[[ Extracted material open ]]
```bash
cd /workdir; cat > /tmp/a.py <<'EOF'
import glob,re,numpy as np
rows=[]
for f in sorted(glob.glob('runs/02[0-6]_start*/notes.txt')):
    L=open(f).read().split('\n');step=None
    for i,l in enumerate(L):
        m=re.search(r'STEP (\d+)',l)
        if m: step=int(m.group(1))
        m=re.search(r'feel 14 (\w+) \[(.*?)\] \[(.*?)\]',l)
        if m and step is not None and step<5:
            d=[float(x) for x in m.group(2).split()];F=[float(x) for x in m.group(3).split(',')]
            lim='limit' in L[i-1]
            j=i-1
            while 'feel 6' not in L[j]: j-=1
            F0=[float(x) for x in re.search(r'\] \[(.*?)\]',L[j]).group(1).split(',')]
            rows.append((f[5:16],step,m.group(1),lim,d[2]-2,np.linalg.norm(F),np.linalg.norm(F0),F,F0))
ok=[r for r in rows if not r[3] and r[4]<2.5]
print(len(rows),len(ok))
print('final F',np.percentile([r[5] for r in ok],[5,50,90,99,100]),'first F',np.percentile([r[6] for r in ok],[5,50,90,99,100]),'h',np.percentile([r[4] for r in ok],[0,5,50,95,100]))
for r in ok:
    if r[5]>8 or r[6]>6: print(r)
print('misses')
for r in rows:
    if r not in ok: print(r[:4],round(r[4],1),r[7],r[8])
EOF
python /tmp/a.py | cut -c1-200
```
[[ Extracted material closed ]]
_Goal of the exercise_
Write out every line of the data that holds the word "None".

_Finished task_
    L=open(f).read().split('\n');step=None
        if m and step is not None and step<5:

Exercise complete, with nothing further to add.